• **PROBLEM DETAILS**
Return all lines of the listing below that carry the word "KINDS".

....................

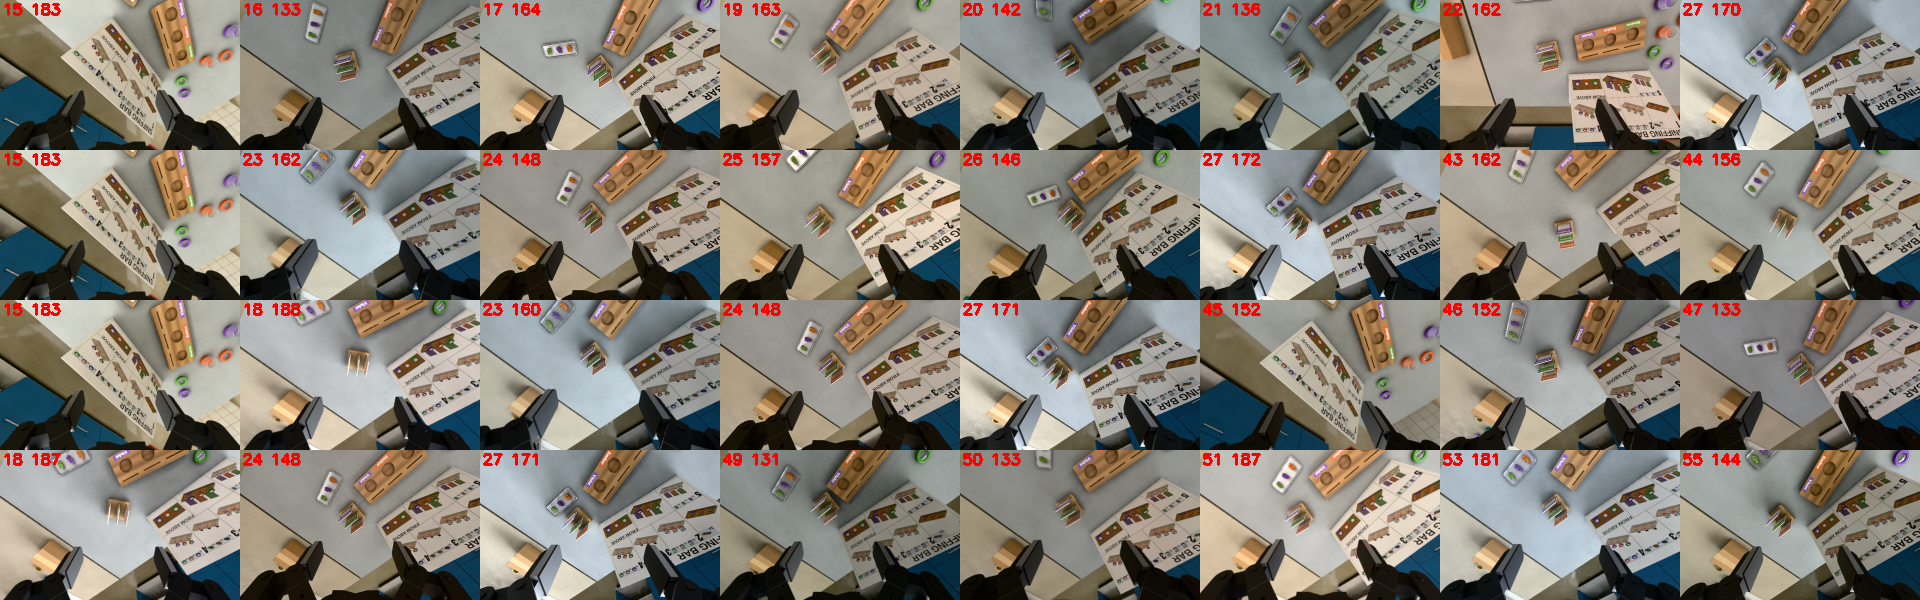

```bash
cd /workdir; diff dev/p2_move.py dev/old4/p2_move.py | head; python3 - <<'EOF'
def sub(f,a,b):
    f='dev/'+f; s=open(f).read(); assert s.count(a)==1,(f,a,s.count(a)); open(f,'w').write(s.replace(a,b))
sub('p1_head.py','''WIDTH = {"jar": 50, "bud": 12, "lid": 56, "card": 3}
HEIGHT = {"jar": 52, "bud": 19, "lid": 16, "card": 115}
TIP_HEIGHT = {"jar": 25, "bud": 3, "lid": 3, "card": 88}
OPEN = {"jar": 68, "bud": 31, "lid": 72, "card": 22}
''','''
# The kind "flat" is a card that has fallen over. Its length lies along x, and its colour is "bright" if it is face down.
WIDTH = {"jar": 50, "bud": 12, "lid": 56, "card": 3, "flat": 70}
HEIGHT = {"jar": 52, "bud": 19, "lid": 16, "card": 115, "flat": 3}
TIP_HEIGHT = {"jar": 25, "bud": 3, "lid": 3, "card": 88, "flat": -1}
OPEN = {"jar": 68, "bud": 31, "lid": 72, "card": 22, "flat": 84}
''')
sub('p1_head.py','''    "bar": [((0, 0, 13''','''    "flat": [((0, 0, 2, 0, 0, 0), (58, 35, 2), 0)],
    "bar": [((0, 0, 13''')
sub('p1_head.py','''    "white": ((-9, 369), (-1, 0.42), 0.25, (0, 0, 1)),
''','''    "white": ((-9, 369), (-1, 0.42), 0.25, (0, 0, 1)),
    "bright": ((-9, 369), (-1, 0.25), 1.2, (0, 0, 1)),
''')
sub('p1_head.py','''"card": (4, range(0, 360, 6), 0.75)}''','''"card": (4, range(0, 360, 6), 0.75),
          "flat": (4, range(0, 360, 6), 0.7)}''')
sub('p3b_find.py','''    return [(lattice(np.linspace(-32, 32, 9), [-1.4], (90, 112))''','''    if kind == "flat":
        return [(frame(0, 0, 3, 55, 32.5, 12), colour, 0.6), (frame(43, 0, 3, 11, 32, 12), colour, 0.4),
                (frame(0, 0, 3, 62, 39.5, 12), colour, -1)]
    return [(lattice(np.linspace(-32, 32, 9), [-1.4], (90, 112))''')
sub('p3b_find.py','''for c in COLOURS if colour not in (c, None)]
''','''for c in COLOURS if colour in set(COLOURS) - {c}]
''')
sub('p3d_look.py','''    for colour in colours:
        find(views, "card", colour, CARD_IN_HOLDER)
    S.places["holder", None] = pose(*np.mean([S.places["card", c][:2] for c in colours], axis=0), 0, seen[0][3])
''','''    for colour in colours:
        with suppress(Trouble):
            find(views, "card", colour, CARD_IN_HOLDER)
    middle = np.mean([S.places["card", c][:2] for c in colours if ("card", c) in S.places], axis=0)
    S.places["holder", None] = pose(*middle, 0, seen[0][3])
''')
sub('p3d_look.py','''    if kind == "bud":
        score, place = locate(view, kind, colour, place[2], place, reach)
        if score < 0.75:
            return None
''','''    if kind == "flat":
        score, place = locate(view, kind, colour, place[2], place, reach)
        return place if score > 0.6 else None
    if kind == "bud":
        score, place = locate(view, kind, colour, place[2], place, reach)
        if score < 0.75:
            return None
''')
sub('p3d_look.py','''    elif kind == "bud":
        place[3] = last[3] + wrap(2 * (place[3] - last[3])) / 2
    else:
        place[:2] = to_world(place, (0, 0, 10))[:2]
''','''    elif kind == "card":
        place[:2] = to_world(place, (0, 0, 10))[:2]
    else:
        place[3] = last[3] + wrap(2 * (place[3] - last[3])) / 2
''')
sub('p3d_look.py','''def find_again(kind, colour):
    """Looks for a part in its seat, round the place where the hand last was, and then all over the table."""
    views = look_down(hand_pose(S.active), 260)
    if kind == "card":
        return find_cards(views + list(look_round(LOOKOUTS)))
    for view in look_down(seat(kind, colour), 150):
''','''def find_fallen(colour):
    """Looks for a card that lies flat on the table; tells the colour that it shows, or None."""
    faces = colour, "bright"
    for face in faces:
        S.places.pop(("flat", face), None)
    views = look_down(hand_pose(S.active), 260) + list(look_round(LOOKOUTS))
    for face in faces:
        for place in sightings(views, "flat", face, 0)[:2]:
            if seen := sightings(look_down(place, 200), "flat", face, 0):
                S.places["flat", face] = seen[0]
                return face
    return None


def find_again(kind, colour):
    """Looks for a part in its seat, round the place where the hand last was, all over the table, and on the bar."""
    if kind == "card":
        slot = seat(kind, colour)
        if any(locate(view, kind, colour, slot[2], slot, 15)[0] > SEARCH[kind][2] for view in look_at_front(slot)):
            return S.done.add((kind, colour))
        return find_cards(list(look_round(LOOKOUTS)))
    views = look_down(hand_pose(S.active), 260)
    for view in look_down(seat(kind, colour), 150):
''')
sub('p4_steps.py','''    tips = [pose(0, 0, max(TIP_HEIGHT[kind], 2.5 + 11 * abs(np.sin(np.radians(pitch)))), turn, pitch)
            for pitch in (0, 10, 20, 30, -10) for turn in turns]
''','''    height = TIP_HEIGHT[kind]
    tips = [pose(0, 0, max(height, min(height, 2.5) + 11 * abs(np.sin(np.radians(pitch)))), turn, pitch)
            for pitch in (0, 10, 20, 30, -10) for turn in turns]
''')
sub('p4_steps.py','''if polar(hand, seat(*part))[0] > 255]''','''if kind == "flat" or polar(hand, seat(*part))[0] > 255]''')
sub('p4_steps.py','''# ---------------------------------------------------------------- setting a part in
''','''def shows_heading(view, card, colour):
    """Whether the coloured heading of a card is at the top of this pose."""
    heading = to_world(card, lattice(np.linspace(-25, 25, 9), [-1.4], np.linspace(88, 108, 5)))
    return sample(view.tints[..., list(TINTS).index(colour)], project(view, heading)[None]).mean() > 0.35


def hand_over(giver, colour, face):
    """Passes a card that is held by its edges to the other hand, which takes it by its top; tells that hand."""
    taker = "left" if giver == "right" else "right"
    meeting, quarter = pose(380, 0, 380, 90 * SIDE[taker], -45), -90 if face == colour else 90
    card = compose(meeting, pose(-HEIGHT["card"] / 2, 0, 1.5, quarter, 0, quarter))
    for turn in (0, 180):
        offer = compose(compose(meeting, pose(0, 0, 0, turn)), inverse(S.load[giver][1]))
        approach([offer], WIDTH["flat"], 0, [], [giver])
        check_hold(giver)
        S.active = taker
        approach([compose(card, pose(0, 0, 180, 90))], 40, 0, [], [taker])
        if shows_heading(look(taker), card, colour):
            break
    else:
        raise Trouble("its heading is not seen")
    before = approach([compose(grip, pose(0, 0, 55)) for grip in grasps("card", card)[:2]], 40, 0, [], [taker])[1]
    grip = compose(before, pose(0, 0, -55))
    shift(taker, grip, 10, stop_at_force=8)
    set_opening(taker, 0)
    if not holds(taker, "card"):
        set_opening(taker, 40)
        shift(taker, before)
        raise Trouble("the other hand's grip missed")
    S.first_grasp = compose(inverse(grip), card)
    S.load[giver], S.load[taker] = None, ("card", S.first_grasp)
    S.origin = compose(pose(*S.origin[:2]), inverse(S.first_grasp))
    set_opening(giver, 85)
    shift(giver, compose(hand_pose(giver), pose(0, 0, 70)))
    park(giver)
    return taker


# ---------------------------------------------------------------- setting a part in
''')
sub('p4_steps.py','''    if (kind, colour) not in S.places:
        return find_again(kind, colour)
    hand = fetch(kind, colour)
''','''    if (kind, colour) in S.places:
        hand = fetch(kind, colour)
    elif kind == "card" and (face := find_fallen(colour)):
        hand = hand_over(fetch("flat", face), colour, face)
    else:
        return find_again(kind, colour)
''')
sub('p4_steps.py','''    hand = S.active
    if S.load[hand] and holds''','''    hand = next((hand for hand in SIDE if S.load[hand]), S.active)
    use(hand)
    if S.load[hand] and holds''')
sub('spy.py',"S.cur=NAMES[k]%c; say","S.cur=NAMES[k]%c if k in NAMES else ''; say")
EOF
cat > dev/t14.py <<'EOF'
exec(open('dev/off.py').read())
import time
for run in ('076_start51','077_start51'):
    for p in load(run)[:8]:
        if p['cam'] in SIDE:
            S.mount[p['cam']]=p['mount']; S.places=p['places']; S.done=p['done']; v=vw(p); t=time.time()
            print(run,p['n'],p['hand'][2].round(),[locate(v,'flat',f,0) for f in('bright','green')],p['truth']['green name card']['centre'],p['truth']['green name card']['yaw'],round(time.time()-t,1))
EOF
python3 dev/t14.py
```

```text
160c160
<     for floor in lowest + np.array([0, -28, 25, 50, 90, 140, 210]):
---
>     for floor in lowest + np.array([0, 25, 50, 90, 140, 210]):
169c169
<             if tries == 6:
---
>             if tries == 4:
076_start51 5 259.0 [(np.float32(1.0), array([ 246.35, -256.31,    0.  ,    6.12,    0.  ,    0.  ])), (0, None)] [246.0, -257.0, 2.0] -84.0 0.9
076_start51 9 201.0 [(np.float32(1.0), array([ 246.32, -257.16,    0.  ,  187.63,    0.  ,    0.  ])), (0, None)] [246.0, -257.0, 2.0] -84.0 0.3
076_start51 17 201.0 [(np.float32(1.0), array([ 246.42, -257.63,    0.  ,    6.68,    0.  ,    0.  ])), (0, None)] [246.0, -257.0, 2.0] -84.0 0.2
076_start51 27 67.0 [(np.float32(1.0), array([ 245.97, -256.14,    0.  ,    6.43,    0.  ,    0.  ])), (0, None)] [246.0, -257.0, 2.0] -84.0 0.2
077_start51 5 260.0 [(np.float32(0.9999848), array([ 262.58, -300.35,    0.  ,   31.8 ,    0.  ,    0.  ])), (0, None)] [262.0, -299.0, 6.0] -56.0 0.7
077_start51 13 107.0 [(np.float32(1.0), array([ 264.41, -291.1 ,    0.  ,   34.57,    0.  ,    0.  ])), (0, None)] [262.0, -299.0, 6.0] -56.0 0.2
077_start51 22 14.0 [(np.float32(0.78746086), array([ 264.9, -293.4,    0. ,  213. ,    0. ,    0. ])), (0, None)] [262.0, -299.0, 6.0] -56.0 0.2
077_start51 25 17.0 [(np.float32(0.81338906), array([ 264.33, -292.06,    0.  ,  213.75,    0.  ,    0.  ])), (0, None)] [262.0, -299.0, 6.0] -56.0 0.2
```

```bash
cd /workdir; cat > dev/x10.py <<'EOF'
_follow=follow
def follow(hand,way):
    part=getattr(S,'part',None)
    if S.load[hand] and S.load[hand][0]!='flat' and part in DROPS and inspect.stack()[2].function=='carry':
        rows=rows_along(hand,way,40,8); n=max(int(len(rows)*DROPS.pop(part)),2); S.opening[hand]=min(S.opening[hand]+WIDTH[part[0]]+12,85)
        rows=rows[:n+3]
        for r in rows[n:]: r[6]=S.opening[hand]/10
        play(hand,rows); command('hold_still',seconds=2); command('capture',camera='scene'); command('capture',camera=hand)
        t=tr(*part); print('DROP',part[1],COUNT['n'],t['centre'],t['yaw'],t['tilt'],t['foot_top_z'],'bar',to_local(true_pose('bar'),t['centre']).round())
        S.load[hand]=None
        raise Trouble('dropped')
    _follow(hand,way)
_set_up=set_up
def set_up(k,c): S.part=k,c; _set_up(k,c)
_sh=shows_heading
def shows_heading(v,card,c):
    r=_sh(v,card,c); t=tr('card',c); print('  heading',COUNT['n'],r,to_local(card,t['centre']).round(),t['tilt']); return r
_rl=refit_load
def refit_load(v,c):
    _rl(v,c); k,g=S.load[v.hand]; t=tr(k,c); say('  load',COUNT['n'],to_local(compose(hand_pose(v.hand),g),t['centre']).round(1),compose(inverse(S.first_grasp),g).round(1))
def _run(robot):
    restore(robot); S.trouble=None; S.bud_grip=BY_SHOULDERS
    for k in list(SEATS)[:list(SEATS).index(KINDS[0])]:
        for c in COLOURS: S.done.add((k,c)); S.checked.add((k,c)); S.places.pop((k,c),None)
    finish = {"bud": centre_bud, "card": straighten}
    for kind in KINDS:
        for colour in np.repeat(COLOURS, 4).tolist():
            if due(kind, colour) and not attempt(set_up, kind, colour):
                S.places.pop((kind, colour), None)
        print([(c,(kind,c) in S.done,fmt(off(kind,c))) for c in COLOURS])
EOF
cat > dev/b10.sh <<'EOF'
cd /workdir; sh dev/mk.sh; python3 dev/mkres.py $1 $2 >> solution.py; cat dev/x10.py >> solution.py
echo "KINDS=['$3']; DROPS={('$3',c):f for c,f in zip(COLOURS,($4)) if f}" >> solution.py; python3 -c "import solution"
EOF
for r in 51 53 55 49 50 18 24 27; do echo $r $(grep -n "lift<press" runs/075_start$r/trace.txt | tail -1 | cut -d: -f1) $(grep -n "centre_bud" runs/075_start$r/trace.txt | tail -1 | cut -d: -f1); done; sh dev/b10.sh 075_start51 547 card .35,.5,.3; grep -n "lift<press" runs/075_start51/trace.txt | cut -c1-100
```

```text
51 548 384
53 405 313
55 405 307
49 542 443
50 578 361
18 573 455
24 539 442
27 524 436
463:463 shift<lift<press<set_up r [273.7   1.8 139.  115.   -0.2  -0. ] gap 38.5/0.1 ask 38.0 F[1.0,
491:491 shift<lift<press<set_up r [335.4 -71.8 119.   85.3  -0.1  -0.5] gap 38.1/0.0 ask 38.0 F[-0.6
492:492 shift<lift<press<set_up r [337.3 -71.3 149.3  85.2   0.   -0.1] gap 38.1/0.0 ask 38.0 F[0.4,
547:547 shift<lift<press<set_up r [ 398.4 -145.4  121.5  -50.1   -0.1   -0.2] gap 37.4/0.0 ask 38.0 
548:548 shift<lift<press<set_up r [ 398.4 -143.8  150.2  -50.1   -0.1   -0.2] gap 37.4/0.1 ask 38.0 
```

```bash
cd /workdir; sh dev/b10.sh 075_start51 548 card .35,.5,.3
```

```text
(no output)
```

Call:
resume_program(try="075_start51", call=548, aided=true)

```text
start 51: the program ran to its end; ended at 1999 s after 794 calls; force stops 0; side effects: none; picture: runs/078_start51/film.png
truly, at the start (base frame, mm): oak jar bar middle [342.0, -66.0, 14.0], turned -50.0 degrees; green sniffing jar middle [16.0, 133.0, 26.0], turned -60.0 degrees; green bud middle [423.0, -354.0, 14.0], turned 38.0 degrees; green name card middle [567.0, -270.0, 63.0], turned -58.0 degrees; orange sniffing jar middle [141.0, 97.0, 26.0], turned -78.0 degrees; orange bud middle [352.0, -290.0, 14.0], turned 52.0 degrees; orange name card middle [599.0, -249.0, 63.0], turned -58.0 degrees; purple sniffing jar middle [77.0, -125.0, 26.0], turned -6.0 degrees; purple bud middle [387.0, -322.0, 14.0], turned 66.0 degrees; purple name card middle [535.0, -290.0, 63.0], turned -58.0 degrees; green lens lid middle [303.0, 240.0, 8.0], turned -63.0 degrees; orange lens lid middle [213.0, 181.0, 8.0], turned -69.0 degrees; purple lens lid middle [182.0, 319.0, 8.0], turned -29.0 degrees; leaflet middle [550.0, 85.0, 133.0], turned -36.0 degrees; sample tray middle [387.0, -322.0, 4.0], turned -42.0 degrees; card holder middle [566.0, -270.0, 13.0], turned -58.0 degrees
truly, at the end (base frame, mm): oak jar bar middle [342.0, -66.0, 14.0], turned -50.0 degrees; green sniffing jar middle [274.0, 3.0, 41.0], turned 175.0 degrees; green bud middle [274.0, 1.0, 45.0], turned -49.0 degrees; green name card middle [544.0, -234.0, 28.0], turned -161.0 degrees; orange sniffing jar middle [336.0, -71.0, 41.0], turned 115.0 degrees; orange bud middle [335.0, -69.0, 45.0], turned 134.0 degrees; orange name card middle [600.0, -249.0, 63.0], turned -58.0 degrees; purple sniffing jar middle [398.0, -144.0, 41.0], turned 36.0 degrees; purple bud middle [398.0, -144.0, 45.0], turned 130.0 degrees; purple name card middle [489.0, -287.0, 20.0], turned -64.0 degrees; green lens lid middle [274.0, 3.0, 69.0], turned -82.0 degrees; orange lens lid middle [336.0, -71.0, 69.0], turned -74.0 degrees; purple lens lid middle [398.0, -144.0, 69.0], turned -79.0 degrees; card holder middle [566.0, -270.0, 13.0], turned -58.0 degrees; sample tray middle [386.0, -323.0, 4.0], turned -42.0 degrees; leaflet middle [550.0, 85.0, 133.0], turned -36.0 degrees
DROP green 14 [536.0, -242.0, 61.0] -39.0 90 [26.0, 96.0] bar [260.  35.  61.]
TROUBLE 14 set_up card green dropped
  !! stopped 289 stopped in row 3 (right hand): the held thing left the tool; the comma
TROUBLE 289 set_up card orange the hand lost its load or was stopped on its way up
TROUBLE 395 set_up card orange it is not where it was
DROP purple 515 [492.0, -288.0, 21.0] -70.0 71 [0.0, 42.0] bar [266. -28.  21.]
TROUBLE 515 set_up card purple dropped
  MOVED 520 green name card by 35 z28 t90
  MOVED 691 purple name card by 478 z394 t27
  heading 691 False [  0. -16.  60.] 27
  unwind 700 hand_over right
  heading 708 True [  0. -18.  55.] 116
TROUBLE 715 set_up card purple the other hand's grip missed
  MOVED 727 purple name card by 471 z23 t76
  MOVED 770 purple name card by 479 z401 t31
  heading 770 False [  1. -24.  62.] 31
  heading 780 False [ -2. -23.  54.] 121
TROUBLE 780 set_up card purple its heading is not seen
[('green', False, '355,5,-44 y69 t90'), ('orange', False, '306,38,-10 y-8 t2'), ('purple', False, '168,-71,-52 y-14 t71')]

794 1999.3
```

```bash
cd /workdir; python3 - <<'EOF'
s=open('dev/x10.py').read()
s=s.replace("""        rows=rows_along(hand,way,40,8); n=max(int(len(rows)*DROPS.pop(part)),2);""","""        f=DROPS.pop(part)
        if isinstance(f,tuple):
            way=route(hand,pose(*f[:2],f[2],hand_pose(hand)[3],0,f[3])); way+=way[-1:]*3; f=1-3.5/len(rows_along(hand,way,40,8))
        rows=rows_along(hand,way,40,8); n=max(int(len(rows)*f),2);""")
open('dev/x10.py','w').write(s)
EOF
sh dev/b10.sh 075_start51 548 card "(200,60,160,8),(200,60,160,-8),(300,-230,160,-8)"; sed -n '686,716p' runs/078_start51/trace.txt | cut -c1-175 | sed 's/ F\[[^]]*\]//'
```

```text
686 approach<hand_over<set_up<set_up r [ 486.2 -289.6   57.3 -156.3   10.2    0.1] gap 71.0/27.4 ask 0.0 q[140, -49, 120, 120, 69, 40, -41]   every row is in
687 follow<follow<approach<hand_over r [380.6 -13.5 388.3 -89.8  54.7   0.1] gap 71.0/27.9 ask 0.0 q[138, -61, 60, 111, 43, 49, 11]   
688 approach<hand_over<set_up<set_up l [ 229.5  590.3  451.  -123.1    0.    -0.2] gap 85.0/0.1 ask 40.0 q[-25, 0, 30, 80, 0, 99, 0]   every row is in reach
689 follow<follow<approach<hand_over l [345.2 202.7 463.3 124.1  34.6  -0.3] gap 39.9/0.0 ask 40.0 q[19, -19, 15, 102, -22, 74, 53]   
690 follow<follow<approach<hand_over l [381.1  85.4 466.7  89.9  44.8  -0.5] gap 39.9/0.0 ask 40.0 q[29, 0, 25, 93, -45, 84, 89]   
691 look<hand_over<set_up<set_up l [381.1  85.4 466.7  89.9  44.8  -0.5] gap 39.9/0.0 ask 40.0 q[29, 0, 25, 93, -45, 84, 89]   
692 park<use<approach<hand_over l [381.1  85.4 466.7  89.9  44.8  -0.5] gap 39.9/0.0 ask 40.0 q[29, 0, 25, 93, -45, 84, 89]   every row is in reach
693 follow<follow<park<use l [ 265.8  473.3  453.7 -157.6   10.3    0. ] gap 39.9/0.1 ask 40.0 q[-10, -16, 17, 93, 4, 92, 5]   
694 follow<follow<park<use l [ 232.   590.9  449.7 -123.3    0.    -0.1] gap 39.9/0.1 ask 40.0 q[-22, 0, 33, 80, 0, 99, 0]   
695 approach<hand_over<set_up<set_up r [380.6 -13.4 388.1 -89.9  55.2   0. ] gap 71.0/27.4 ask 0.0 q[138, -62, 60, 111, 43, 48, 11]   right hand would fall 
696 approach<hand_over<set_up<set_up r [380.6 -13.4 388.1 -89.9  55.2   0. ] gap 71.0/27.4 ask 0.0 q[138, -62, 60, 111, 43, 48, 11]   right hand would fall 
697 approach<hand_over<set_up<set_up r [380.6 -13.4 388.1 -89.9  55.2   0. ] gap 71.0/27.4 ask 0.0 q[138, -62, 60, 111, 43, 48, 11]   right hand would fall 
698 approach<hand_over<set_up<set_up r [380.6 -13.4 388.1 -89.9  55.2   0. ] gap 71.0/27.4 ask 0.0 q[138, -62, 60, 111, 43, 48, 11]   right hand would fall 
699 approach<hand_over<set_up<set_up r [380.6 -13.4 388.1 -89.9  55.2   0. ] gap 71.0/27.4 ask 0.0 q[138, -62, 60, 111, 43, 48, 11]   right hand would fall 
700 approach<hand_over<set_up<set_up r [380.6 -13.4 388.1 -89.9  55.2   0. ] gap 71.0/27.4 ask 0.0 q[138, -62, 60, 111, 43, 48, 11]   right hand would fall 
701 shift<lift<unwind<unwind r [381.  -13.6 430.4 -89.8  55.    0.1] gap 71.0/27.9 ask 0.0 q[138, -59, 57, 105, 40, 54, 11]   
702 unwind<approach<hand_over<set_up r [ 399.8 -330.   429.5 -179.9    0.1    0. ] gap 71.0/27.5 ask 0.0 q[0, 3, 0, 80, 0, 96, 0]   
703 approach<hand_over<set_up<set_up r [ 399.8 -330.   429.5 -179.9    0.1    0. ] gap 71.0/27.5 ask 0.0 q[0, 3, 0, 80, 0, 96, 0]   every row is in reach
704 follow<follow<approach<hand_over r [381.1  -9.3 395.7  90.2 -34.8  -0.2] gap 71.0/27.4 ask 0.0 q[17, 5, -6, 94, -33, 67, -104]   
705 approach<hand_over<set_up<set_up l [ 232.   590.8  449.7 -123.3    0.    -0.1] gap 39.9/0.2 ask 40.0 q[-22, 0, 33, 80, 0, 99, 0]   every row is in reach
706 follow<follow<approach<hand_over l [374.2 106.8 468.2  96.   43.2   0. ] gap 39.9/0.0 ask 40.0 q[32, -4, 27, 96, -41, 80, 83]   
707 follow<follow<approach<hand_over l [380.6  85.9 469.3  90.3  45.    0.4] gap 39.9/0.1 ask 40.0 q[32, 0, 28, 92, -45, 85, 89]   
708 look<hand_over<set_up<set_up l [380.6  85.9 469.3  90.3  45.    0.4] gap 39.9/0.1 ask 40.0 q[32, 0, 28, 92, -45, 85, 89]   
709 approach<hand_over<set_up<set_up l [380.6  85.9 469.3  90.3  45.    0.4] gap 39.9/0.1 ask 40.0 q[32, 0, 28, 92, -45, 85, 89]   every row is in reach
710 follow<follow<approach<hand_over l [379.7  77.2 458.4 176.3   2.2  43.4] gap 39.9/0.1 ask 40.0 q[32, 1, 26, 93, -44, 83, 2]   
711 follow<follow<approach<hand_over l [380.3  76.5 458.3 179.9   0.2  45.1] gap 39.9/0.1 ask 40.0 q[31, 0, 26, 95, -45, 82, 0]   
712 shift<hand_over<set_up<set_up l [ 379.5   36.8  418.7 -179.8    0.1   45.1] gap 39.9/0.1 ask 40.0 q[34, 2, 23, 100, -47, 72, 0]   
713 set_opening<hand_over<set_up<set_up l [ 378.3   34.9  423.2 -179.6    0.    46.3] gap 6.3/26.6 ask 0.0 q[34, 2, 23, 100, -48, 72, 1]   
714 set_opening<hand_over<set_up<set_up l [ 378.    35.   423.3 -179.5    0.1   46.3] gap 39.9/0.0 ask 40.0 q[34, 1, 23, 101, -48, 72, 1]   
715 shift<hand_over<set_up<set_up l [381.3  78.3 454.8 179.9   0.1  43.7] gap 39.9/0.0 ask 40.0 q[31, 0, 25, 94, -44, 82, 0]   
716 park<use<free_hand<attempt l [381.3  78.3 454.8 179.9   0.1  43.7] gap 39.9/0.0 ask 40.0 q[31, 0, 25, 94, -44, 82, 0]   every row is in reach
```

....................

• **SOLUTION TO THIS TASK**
    for k in list(SEATS)[:list(SEATS).index(KINDS[0])]:
    for kind in KINDS:
echo "KINDS=['$3']; DROPS={('$3',c):f for c,f in zip(COLOURS,($4)) if f}" >> solution.py; python3 -c "import solution"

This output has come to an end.